Lake Wobegon lofts sell for more than $1,246/ft

 
crunch, crunch Miller, crunch, crunch Samuel
I have finally gotten to spend a little time staring at the fourth page of the Miller Samuel Second Quarter Manhattan Market Overview, the page with the loft synopsis.
 
As per usual, kudos to Jonathan Miller for presenting a lot of data in a condensed format with precision and historical context. It can’t be easy writing so many sentences dripping with facts and numbers, while retaining a sense of style and flow.
 
attention Greg Heym
I wish everyone who reports on Manhattan data was as clear and precise about what they had, and how it compared to what we have seen before.
 
The ho-hum of the loft segment data is that the loft market performed from April through June 2007 kinda like the overall market: there were more sales, more quickly, and at higher average prices per foot with lofts, as with the Manhattan market overall.
 
But the increase in sales activity in lofts (233 compared to 218 last year and 183 last quarter) was not as pronounced as with the general market (up 100+% in a year, and up 13.6% in a quarter), and lofts still take longer to sell than the average apartment on the market (123 days for lofts, 117 days overall).
 
Most curiously, loft inventory increased over both the prior year and the prior quarter, while one of the Big Points about the Manhattan market overall is that listing inventory is down over the prior year (dramatically) and quarter (31.5% year-over-year, and 11.6% quarter-over-quarter).

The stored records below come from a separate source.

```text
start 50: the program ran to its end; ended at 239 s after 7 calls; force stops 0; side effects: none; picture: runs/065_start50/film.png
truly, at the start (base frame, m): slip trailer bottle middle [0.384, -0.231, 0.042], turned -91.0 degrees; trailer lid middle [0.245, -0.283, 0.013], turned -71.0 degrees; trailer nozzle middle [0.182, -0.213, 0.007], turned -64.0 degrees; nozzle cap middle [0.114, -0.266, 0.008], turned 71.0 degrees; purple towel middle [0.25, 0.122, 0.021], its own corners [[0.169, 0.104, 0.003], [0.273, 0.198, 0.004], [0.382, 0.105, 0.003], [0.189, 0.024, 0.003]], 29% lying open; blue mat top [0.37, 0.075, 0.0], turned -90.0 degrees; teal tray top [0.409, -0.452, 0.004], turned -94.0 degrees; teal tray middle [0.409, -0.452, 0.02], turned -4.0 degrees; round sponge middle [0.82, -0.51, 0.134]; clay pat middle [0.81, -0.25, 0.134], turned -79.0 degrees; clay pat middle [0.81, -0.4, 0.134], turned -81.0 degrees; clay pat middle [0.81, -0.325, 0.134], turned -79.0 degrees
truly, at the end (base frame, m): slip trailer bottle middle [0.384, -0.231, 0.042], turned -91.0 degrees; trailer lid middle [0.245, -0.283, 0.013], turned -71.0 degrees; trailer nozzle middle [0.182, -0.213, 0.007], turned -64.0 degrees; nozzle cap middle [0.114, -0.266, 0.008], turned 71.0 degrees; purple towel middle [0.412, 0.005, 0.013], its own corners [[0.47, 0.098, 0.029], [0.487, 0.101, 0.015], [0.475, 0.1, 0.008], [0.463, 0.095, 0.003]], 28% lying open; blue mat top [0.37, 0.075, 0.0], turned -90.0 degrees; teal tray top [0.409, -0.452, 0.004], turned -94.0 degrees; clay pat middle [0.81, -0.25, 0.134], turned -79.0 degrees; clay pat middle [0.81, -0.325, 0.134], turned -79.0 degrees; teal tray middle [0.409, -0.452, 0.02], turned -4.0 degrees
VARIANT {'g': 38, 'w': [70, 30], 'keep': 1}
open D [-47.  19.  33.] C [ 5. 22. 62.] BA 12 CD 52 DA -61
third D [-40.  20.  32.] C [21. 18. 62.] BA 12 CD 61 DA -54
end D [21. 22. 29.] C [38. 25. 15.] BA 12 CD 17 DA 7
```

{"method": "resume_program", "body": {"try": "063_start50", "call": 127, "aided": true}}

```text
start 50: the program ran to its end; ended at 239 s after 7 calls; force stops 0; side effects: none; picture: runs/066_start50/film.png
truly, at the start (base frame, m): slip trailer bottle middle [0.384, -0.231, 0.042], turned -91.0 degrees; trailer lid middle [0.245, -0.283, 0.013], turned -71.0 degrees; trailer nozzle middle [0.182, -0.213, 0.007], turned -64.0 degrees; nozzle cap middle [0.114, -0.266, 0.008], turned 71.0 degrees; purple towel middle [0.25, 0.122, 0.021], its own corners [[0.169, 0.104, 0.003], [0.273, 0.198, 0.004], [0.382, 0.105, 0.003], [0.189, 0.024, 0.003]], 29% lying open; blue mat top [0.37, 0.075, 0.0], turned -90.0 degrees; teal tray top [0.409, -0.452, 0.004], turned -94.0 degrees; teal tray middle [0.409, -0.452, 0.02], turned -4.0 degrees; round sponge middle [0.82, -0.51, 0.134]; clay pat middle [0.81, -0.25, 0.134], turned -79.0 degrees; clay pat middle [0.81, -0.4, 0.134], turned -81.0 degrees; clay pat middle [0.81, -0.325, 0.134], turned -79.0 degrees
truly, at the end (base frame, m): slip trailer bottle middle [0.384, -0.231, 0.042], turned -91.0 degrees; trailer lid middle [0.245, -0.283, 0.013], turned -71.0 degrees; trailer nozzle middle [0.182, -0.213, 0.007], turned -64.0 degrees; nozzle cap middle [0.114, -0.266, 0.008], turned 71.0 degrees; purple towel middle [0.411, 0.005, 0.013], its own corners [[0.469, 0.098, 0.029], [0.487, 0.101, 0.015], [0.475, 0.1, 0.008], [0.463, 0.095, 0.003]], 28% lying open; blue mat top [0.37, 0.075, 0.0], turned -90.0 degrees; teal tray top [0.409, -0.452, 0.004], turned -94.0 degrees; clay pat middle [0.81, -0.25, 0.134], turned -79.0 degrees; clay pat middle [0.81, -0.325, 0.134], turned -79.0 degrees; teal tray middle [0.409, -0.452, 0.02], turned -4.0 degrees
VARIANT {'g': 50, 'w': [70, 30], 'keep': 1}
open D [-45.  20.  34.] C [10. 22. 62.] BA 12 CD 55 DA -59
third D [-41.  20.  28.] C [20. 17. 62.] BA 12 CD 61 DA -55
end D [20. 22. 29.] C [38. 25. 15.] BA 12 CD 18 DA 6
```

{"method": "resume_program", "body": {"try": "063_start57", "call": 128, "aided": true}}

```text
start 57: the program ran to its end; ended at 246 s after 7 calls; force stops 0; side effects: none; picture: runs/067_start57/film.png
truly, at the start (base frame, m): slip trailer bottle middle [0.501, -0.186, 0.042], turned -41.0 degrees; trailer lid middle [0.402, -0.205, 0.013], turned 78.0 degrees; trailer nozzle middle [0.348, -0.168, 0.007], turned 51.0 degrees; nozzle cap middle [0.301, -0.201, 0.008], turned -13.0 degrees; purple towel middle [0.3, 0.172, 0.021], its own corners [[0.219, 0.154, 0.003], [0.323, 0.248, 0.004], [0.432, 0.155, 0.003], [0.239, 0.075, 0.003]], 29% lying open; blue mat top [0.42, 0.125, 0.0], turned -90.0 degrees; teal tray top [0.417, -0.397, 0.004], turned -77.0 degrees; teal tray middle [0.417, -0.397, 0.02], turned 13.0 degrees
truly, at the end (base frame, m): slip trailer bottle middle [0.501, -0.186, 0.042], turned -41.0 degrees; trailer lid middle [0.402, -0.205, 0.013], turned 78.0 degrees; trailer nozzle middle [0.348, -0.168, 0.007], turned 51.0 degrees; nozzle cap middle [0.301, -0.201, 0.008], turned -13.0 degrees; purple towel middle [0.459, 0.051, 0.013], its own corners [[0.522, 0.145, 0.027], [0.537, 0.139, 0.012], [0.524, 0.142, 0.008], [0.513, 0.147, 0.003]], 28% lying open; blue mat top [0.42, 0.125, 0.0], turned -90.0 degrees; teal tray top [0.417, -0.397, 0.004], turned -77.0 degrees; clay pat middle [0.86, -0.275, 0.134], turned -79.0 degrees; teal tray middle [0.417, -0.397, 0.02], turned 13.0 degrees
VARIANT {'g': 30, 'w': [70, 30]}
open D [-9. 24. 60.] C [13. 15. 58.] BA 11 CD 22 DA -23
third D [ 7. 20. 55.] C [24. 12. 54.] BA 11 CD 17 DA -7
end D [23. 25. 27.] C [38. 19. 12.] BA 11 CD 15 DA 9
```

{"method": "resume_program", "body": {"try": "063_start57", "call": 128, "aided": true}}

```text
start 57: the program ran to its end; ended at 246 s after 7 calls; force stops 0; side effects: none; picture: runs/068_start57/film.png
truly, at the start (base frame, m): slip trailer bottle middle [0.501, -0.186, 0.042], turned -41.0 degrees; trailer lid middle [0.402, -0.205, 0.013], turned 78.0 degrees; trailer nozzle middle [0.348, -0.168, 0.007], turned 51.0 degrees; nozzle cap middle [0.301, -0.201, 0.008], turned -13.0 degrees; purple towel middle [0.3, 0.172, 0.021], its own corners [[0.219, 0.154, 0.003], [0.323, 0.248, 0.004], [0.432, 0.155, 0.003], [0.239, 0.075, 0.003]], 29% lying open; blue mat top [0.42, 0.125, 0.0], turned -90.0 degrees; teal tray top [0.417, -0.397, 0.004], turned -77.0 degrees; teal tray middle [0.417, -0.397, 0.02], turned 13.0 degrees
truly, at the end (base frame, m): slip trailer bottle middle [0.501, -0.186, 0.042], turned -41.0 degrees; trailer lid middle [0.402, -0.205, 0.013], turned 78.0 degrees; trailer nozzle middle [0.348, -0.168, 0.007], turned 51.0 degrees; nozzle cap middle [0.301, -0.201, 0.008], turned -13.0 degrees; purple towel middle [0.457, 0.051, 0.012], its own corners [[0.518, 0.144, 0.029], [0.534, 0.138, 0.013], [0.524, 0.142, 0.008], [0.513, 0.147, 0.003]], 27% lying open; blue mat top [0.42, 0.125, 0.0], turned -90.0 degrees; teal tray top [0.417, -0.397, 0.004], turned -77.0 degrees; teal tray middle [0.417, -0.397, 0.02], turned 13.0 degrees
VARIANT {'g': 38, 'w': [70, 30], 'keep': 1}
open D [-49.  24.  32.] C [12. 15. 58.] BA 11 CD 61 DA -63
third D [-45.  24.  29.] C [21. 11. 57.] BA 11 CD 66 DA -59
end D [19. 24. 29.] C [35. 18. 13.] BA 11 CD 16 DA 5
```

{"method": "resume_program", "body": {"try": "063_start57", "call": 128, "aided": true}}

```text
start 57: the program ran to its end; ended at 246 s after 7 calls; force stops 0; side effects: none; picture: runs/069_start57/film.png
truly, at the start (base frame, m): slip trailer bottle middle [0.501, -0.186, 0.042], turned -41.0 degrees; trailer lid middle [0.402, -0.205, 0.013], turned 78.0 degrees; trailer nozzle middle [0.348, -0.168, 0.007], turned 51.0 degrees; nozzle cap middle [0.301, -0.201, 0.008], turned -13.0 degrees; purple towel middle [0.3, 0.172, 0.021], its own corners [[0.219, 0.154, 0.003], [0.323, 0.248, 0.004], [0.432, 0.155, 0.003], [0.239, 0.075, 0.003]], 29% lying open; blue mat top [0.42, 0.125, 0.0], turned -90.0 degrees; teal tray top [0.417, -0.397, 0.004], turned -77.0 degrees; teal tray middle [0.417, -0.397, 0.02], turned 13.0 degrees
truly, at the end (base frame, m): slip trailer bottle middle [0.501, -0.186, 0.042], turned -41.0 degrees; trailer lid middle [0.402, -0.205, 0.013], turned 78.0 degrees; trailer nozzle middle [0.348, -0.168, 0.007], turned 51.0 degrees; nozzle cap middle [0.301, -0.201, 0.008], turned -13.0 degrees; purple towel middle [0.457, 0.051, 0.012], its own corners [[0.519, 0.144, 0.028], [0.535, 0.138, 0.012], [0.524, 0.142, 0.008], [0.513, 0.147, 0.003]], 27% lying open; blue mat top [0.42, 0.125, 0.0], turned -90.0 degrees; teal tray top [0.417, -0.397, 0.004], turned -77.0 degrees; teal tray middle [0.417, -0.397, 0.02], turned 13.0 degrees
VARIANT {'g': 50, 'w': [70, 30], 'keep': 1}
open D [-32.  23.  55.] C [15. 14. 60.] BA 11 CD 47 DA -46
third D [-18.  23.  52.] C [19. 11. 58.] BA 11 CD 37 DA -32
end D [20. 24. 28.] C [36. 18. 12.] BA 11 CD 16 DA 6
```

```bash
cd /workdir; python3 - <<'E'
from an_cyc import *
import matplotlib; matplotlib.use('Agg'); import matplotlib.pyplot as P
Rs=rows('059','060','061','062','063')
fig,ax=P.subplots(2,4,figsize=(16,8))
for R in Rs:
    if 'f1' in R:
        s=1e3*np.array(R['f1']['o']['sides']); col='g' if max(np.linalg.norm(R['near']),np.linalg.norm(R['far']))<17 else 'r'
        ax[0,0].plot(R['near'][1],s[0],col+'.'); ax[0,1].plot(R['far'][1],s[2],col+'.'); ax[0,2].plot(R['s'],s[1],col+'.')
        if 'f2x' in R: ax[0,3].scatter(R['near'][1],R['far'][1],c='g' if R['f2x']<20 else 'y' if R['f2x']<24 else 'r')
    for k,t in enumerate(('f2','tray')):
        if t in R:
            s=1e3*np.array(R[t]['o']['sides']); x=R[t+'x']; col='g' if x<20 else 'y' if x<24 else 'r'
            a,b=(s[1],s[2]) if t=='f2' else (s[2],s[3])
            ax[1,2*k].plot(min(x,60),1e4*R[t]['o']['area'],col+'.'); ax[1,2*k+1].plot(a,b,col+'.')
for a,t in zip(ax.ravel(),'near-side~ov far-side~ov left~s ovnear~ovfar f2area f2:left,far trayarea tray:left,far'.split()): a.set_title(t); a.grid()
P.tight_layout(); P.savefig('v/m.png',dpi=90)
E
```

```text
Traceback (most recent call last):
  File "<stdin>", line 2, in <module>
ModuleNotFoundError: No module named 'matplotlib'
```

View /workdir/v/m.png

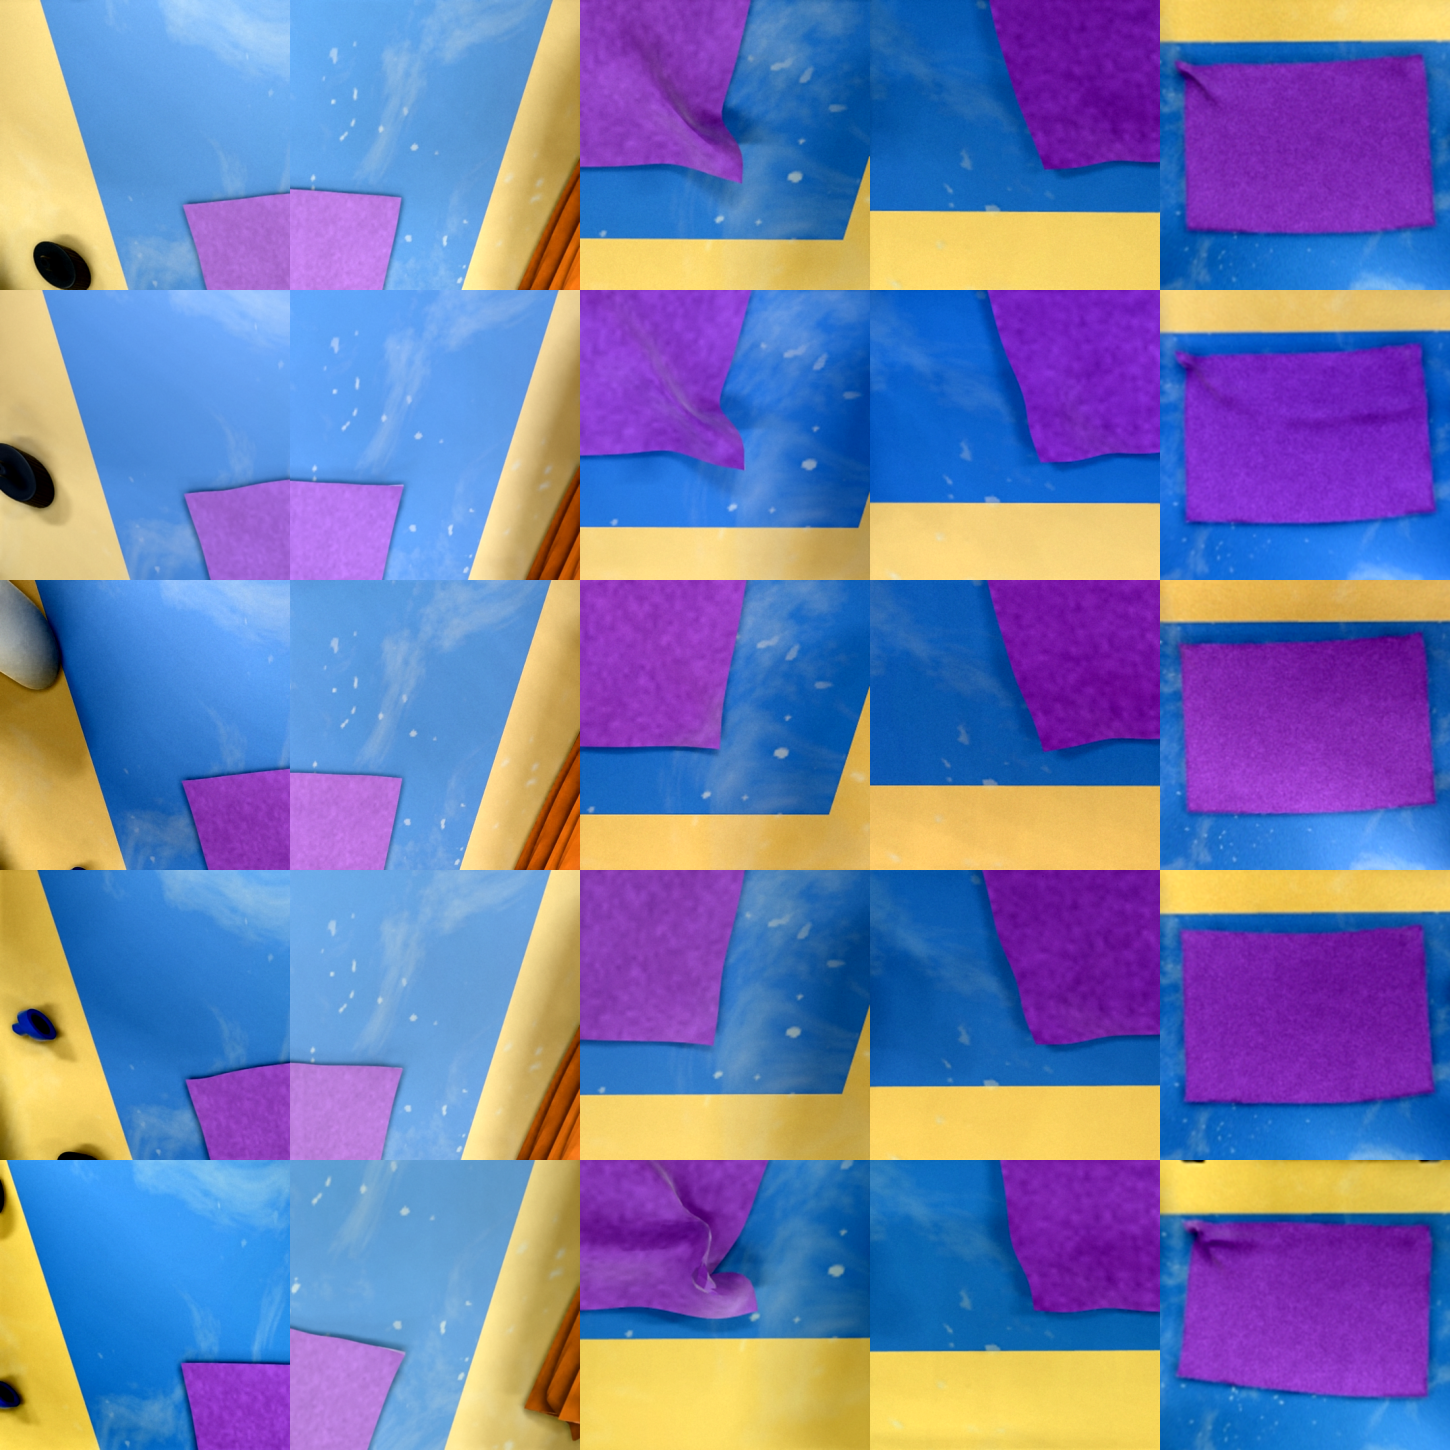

As Miller said in media reports I quoted last week, the drop in inventory plus the increase in sales plus the increase in price show how different Manhattan’s local real estate world is from many local markets in the country.
 
but Manhattan loft inventory is up
Provisionally, Miller seems to accept the increase in loft inventory as mere anomaly, with the prior year quarter being unusually low and the general recent trend being downward since then, which seems reasonable to me. (As the report says “it would be expected that inventory would move in the opposite direction as the number of sales”.)
 
That provisional conclusion seems especially reasonable since the leading indicators of demand trend in support of increased demand continuing near-term (sales increase in number, sale prices increase, days on market decline). On balance, there seems to be enough demand for lofts at current prices to eat into inventory for the near term.
 
the loft niche
With 233 loft sales in a quarter in which 3,939 coops and condos changed hands, loft sales represent about 6% of the Manhattan sales market, but loft inventory is about 10% of the total apartment inventory (527 of 5,237).
 
Garrison Keilor would know
By the way, the average price per square foot for a Manhattan loft in the second quarter was $1,246/ft, up moderately over both the prior year (up 6.5%) and prior quarter (up 2.6%).